Архип Петрович Латуков был дворянином и лично предан Андрею Ивановичу Вяземскому. Этот человек собирал нужную информацию для своего патрона, которому часто было недосуг выискивать сведения о ком-либо. Вот Латуков и слушал сплетни, а также общался с полицмейстерами, имел связи в гвардии, подкормленных слуг в царских дворцах.
Это было нормальным, когда аристократы собирали, если не компромат, то разные новости о своих конкурентах или же друзьях. Нужно держать нос по ветру, чтобы вовремя лавировать в хитросплетениях интриг. Вяземскому это не сильно помогло, так как назначение Нижегородским генерал-губернатором — не предел мечтаний и даже устремлений Андрея Ивановича.
— Главное, что у него есть, это имение. Он назвал его Надеждово. Пятьсот душ, несколько деревень, много земли. Угодья хорошие, но ранее были не разработаны. Земля тяжёлая и в два коня… — докладывал Архип Петрович, но был перебит.
— Частности не нужны. Мне не престало ещё вникать в хозяйственные дела, своих хватает, — сказал Андрей Иванович, будучи раздражённым.
Вяземскому не нравилась ситуация, в которой на него начинают давить. Пока серьёзного давления нет, но уже то, что Александр Куракин невзначай, но три раза намекнул на Сперанского, как перспективного зятя, заставляло проявлять эмоции. Случись так, что разговор с князем Куракиным, старшим из братьев, состоялся до того, как и сам Вяземский вычислил наглеца, что стал дурить голову дочери, может и чуть больше прислушался. Но Андрею Ивановичу не понравился такой подход, когда за его спиной пытаются манипулировать девичьим разумом, как и склонить к невыгодному решению.
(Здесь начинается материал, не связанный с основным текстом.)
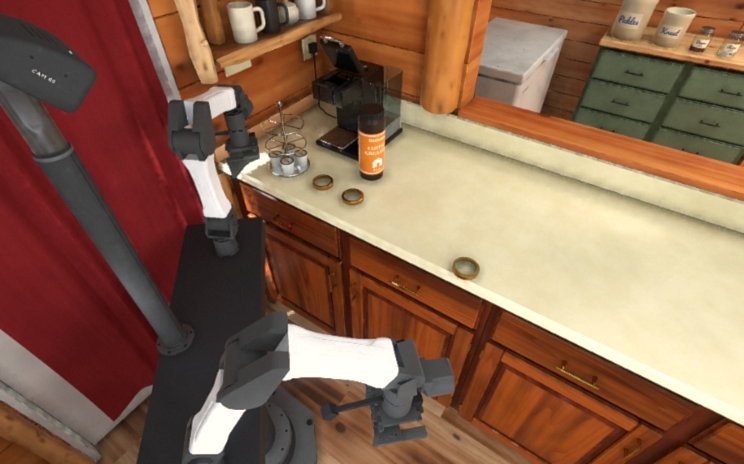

Вяземский в любом случае оставался бы недовольным, когда вместо того же Александра Борисовича Куракина, завидного жениха, пусть уже и в годах, предлагается выскочка без роду и племени. И такой негатив подкреплялся ещё и тем, что Андрей Иванович согласился ранее на встречи своей дочери и Карамзина. Но Николай Михайлович Карамзин, хотя бы был прирождённым дворянином и имел связи среди самых просвещённых людей эпохи. А ещё его дочь была увлечена молодым литератором и бывшим гвардейцем.
— Военторг, по слухам, также частью, на паях с Куракиными. Сие детище Сперанского, — продолжал докладывать Архип. — Князья Куракины нынче покупают земли у Миасса, притом большие угодья. До появления Сперанского они не думали о деятельности, довольствуясь имениями.
— Миасс — это где-то в Сибири? — заинтересовался Вяземский.
Андрей Ивановичу было интересно спросить и про Военторг, который уже наделал много шума в армейской среде, но старался не перебивать своего доверенного человека. Правда, информация всё более такая нестандартная, что стоит постоянно уточнять.
Военторг стал камнем преткновения в армии. С одной стороны, интендантские службы резко взвыли. Ещё нет такого масштаба у новой организации, чтобы обеспечивать русские армейские корпуса, но тенденция многим, кто стоит у руля распределения довольствия, не нравится. Теперь же становится проще, порой и дешевле заказать и купить в Военторге, чем давать взятку интенданту и всё равно ждать поставок.
Суворов мог ещё стоять в Воронеже и ожидать обеспечения, однако фельдмаршал заказал поставки от Военторга в определённые точки по пути следования войсковых колон. После русская армия выдвинулась, а на Юге России резко взлетели в цене коровы, волы, даже соль, которой тут как раз-таки всегда было в достатке. Получалось, что интендантское имущество, и так должное быть в армии, стали поставлять уже без серьёзной коррупции, соревнуясь с Военторгом. Вопреки обстоятельствам, армия Александра Васильевича Суворова стала обеспеченной провиантом.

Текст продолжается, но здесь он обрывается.